Entendo que a ideia de adotar uma meta contínua no país viria com a manutenção dos intervalos e da necessidade de justificar descumprimentos em documentos formais ou pronunciamentos, que poderão ocorrer de forma trimestral, semestral ou anual (com base na inflação acumulada em 12 meses).

Qual é o risco de tal mudança agora? Em primeiro lugar, é possível que ocorra aumento no intervalo (hoje de 1,5 ponto percentual). Isso seria razoável caso as justificativas fossem apresentadas com mais frequência, mas não haveria razão para tal se fossem apresentadas anualmente.

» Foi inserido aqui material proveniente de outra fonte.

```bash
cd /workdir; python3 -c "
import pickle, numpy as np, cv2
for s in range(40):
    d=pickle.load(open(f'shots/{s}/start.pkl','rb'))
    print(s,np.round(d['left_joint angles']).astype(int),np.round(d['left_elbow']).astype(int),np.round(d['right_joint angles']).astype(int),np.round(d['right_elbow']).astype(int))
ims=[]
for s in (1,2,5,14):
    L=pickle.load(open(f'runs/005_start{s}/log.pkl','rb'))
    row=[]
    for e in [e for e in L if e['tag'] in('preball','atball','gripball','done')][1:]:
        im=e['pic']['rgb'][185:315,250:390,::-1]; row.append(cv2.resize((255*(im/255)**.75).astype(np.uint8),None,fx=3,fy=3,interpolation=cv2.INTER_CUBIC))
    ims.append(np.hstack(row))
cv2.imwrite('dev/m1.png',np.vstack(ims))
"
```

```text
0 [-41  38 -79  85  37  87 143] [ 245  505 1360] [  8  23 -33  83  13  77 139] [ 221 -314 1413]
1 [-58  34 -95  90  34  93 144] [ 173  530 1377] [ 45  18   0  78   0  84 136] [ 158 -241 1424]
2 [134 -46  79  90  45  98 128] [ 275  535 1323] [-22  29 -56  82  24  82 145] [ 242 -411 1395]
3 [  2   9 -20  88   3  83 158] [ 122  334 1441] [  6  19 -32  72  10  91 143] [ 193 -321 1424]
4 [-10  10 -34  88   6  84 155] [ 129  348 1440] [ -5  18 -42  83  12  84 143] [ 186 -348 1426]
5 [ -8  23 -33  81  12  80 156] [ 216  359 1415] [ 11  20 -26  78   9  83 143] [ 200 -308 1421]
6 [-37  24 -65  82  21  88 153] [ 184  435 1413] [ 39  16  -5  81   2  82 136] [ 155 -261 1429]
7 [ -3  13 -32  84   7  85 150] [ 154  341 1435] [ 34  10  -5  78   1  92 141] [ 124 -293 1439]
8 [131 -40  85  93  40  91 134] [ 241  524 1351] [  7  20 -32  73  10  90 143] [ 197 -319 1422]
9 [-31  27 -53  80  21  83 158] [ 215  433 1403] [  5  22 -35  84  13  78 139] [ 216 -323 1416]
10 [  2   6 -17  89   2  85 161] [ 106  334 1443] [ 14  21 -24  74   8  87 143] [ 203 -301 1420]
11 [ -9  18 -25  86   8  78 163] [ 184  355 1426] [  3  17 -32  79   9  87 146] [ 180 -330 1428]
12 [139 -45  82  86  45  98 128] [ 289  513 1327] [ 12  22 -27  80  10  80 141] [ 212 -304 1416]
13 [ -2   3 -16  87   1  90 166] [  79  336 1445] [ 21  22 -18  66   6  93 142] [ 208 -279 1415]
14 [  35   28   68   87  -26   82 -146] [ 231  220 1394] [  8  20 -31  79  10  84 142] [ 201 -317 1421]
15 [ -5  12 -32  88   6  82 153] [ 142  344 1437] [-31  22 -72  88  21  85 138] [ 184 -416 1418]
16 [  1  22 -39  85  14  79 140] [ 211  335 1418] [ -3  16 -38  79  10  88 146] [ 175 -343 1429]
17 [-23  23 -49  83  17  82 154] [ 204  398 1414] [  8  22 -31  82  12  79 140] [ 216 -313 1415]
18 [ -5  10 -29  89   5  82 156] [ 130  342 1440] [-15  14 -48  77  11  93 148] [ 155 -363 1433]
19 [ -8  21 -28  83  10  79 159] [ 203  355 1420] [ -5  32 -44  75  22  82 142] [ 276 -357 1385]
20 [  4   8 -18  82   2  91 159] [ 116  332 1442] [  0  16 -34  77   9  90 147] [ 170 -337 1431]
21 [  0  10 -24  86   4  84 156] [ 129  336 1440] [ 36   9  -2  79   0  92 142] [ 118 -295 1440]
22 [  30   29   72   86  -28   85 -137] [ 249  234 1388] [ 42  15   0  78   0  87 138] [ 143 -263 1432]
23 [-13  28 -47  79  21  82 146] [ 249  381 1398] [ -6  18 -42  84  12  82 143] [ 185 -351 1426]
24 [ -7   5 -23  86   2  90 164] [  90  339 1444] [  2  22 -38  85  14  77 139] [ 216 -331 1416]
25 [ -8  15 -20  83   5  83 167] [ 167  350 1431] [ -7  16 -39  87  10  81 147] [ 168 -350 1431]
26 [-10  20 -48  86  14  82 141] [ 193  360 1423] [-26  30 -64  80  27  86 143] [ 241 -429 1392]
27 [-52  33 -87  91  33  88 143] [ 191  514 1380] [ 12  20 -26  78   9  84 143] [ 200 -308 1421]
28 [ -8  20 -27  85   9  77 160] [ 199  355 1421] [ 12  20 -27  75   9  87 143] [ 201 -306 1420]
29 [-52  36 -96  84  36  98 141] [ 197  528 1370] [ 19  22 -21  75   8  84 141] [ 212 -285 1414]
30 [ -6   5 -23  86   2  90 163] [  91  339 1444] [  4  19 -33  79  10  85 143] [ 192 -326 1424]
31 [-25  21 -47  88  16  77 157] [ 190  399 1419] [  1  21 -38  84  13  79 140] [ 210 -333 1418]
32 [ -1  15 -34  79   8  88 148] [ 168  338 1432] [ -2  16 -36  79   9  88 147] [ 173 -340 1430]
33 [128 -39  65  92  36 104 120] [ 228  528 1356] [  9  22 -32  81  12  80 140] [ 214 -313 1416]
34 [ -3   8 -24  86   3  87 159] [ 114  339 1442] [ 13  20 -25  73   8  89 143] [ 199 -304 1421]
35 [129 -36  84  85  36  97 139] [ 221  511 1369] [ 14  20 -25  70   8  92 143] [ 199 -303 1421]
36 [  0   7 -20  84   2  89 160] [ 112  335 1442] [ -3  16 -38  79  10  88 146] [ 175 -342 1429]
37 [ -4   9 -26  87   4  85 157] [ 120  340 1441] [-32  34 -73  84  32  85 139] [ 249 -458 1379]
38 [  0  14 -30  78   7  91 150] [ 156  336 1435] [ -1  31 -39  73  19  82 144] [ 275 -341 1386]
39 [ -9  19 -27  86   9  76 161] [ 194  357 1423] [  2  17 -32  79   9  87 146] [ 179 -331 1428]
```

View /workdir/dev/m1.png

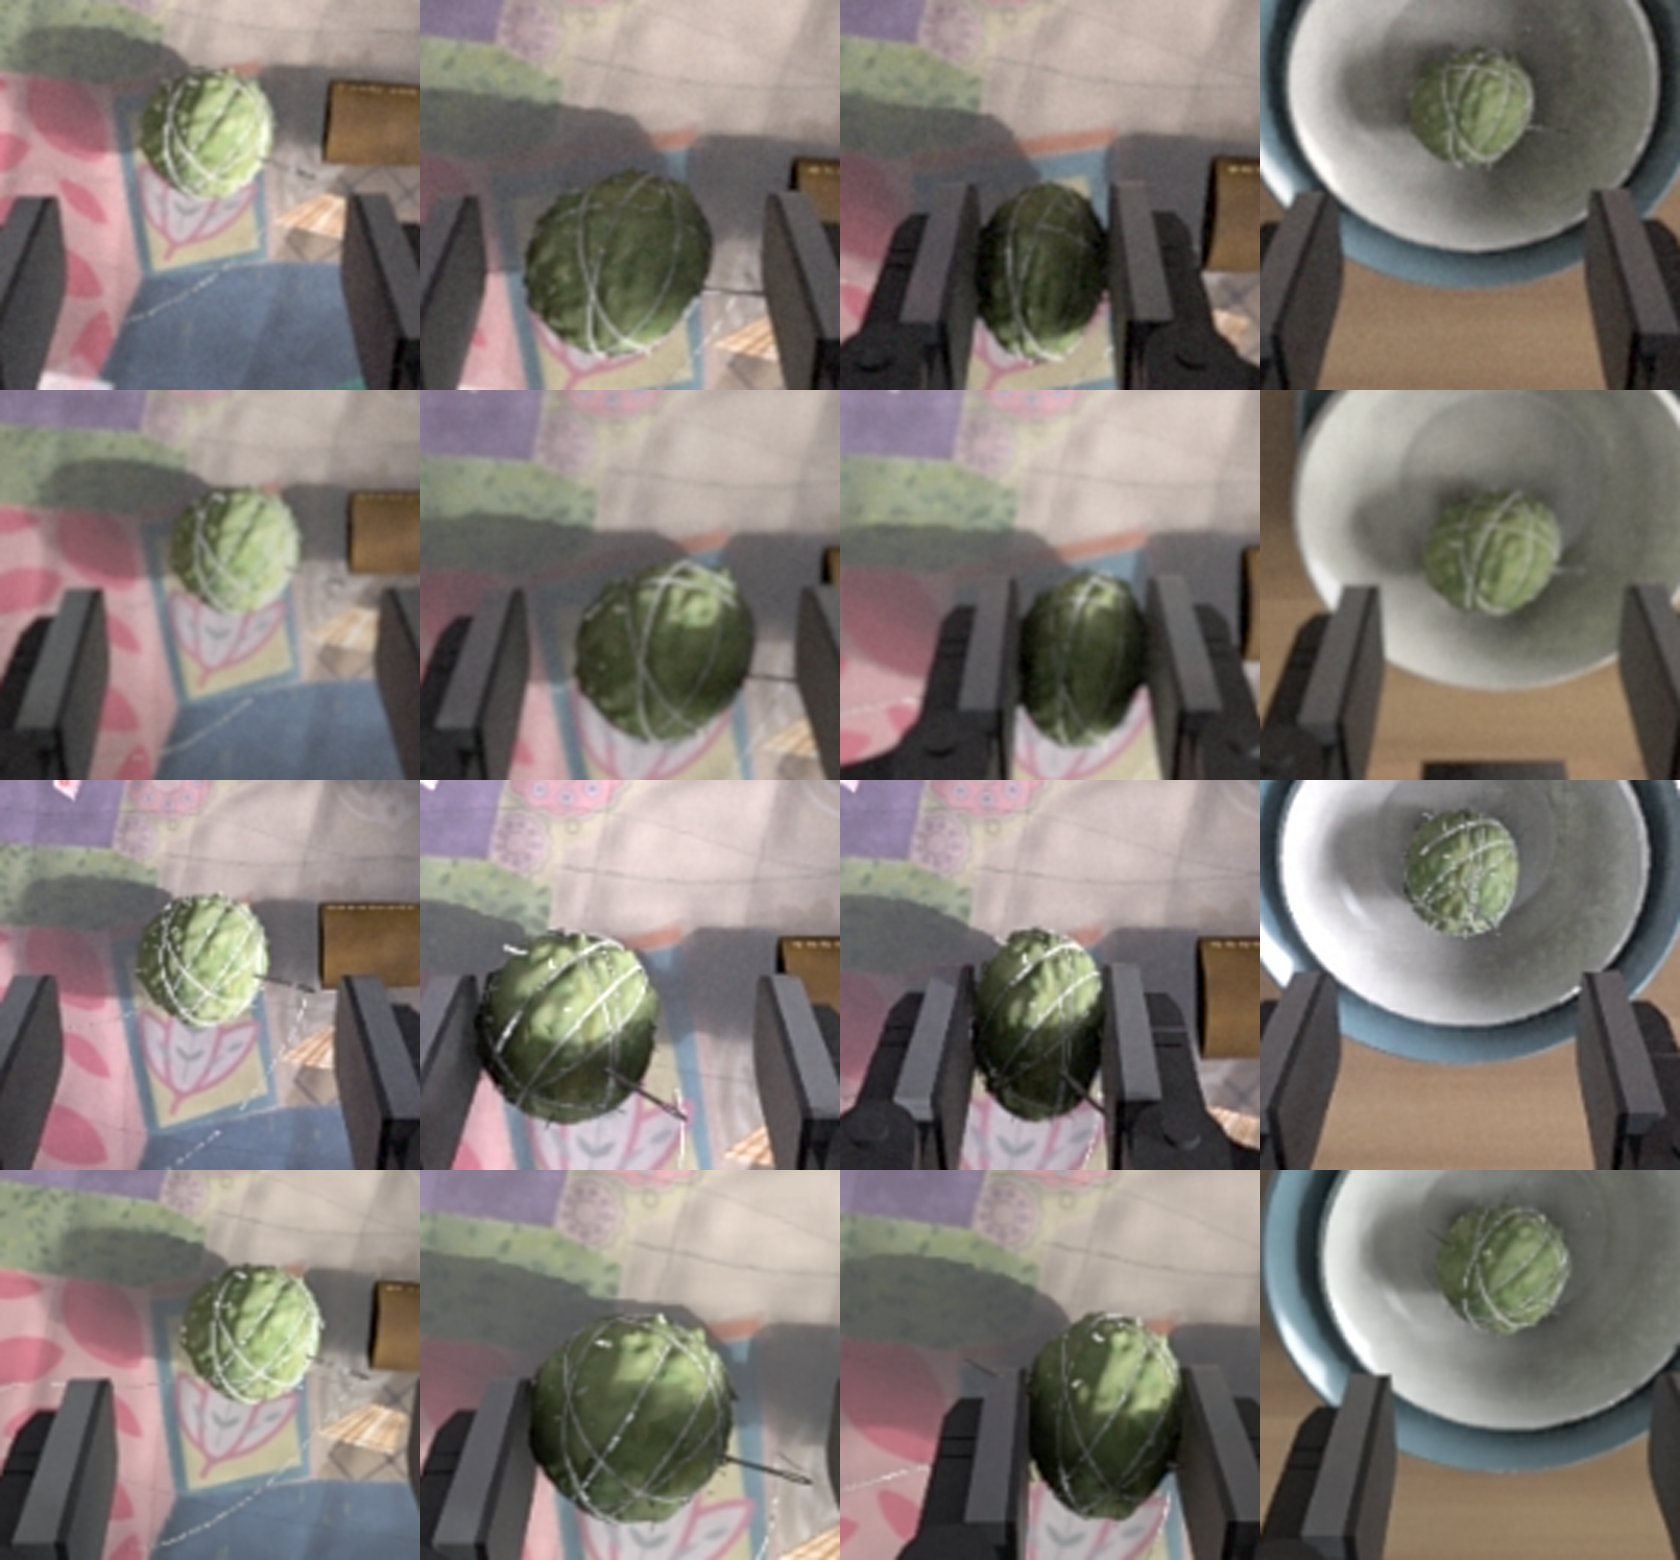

Dependendo do tamanho do novo intervalo, podemos ter a sensação de leniência com a perseguição da meta, o que poderia afetar as expectativas.

Em segundo lugar, se a frequência das justificativas for maior do que anual, elas poderão ser "banalizadas", e o "constrangimento" e a necessidade de uma ação mais firme de política monetária desaparecerão.

O terceiro e talvez mais importante ponto é a confusão que pode ocorrer entre uma mudança na forma de aferição do cumprimento da meta e uma mudança na forma de condução da política monetária.

Que confusão é essa? Sabemos que a política monetária tem impacto sobre a economia com defasagens longas, variáveis e incertas, usualmente estimadas entre um e dois anos. O horizonte que o BC vê como apropriado para o retorno da inflação à meta e pelo qual pauta suas ações depende dessas defasagens e da natureza dos choques que incidem sobre a economia (e sua persistência), independentemente de o retorno à meta ser cobrado no ano-calendário.

Na nossa experiência de mais de 20 anos, quando o BC foi confrontado com choques de grande magnitude, ele calibrou a política monetária de forma a alongar o tempo de convergência à meta levando em conta os custos do processo de ajuste (em termos de produto) associados à existência de inércia inflacionária.

O risco consiste na possível interpretação de que, ao adotar uma meta contínua, o BC deva também mirar um prazo mais "ampliado" de retorno para a meta, independentemente dos choques e de seus impactos, considerando que a meta é de longo prazo. O fato de o ano-calendário ser abandonado como período de aferição poderá ser confundido com o abandono do compromisso de agir a tempo de trazer a inflação para perto do objetivo. Muitos poderão interpretar que ter uma meta contínua abriria espaço para queda de juros, o que não faz o menor sentido.

O atual momento não parece ser dos mais favoráveis para introduzirmos alterações no regime de metas, não só pela elevada pressão por uma queda iminente dos juros mas também porque a inflação está bem longe do alvo, as expectativas de inflação estão desancoradas e ultrapassamos o topo da meta nos últimos dois anos.

É natural que a política monetária seja administrada olhando o futuro e que se tenha flexibilidade para acomodar choques e incertezas em sua condução. No entanto, sua administração é responsabilidade do BC.

É importante que fique claro que o CMN não decide qual é o horizonte apropriado para a calibragem da política monetária e, se houver mudanças nos intervalos de tolerância, será imperativo explicar os motivos. Caso contrário, assim como no caso de uma mudança no centro da meta, a desinflação será mais custosa.